Al congresso si parlerà certamente di economia e programmazione degli investimenti, anche se  i partiti si tengono lontani dal dibattito sul Recovery Plan. Nè il Pd nè altri hanno promosso iniziative, seppur virtuali. Perchè?

“E’ bene chiarire che non è possibile candidare progetti a lungo termine, nè progettualità senza progettazione esecutiva. Tutte le opere incluse devono essere completate entro il 2026. Per questo nel Piano Nazionale c’è la Napoli- Bari: l’intervento è già in corso, e serve a liberare risorse dello Stato che erano state appostate per quell’opera. La programmazione è sempre positiva, ma ci sono anche altri canali, come l’agenda europea 2021-27, il Piano per il Sud 2030, ed altri”.

Per questo occorre un disegno di insieme. Enti locali e Provincia hanno un ruolo determinante su viabilità e pianificazione urbanistica, ma sembrano distanti dalla questione. O no?

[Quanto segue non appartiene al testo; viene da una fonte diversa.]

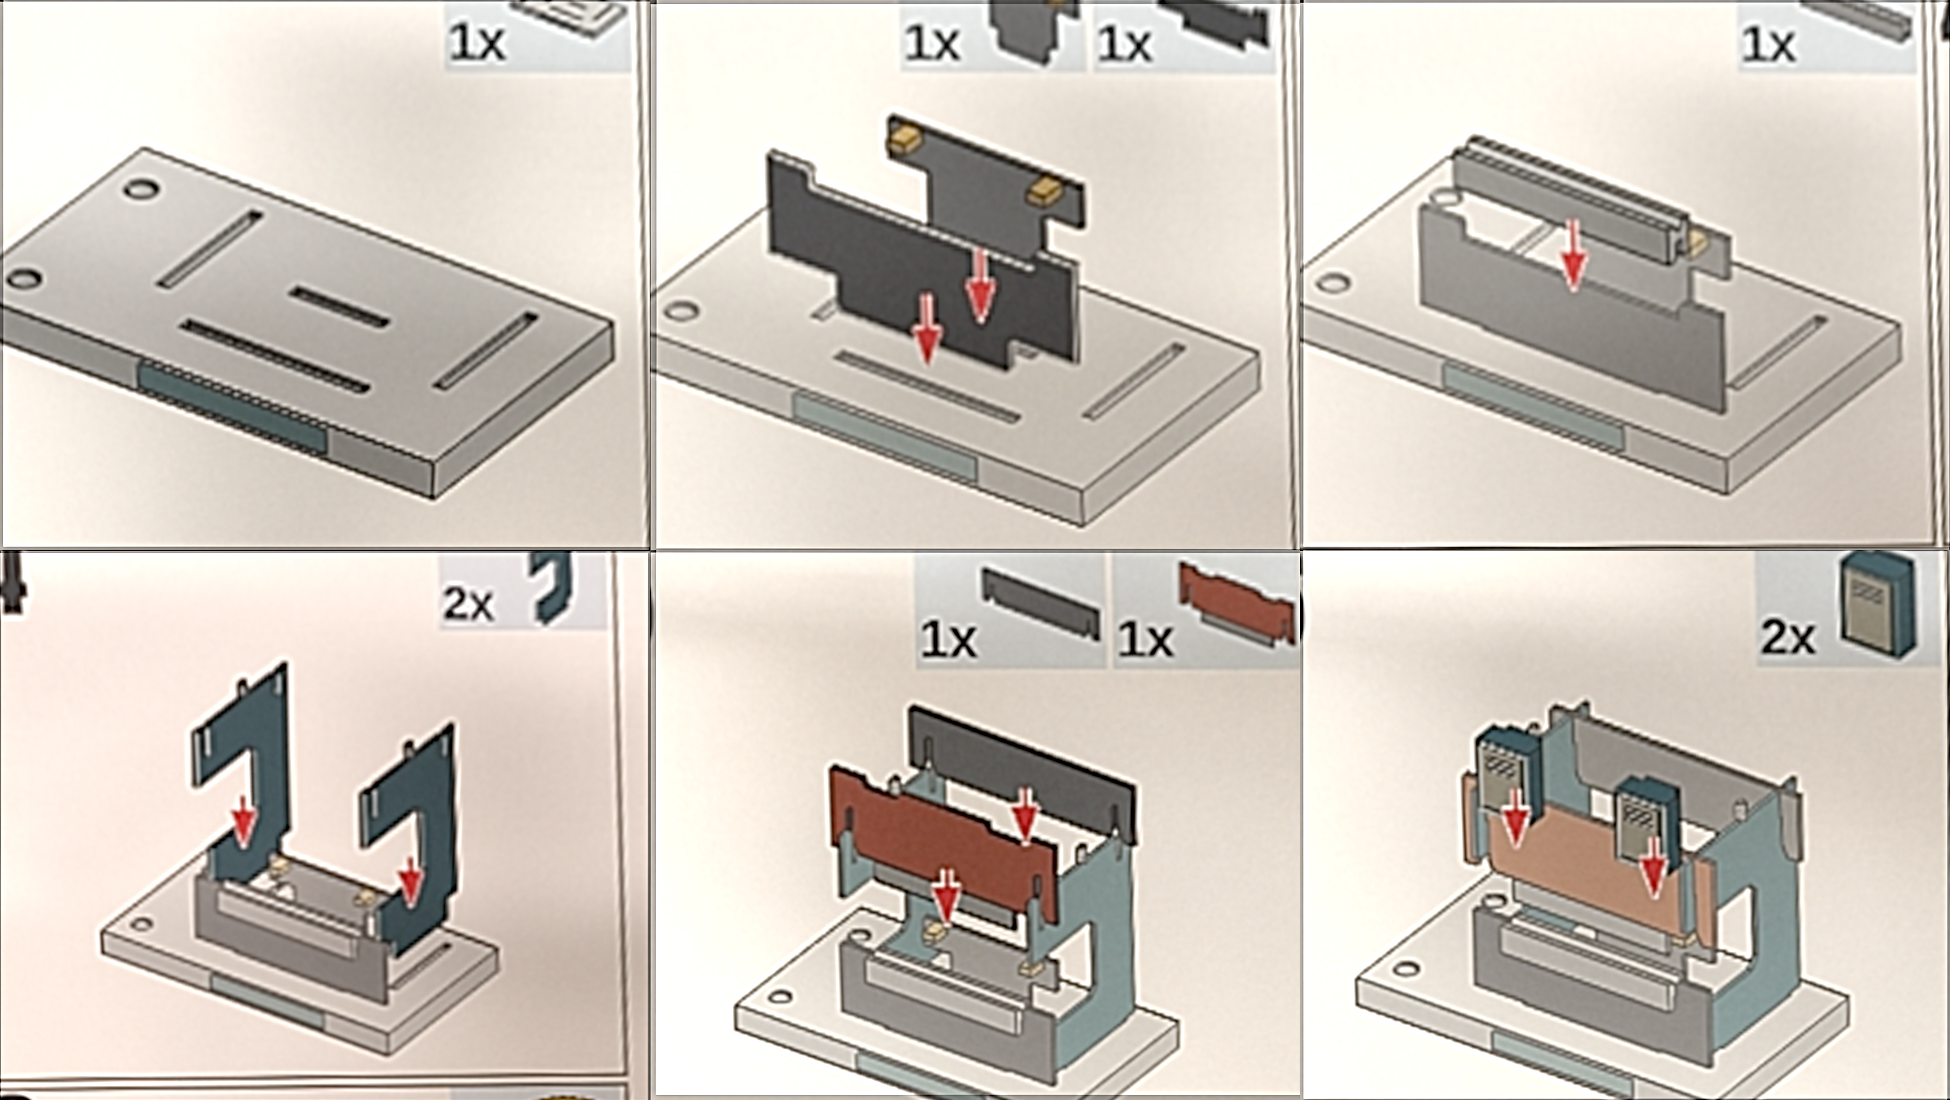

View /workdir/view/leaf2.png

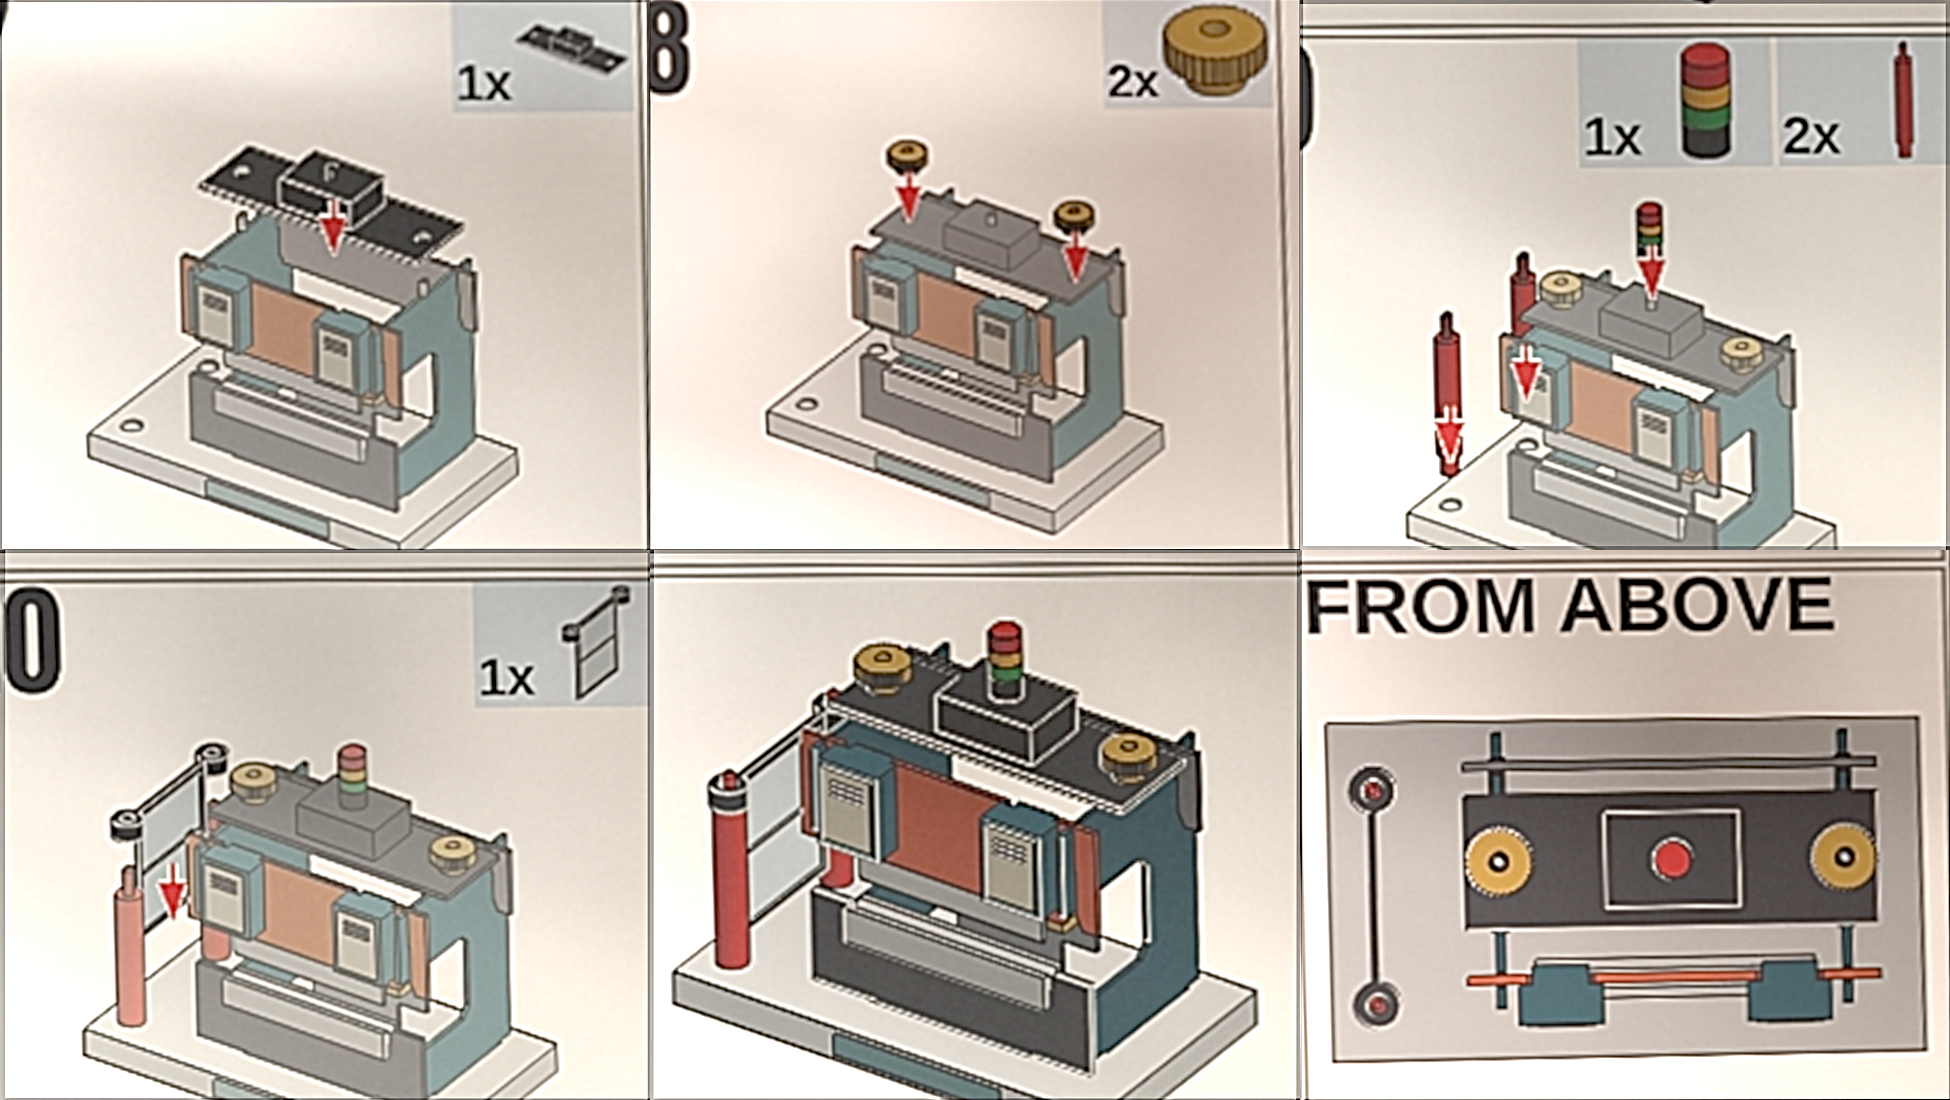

“La Provincia intanto dovrebbe occuparsi essenzialmente della viabilità provinciale e della sua manutenzione. In più dovrebbe supportare i comuni che insistono intorno alla stazione Hirpinia per pianificare la logistica e il riammagliamento intorno a questa importante infrastruttura. La stazione Hirpinia non appartiene a Grottaminarda o ad Ariano e bene ha detto Gianluca Festa quando ha parlato della posizione baricentrica di Avellino rispetto alla stazione Hirpinia, alla stazione di Afragola e all’aeroporto a Capodichino. La stazione non a caso si chiama Hirpinia: è la stazione della provincia di Avellino ed ha una grande funzione nel contesto delle aree interne. Se non lo si comprende, si rischia di farla diventare una occasione mancata. L’Irpinia deve smettere di farsi la guerra al suo interno, ogni area della provincia deve seguire una sua vocazione e perseguirla. Non serve che tutti facciano la stessa cosa e tutti vogliano le stesse infrastrutture. Per esempio credo che Avellino città possa ritagliarsi un ruolo importantissimo sul tema dell’alta formazione post-universitaria e della ricerca scientifica”.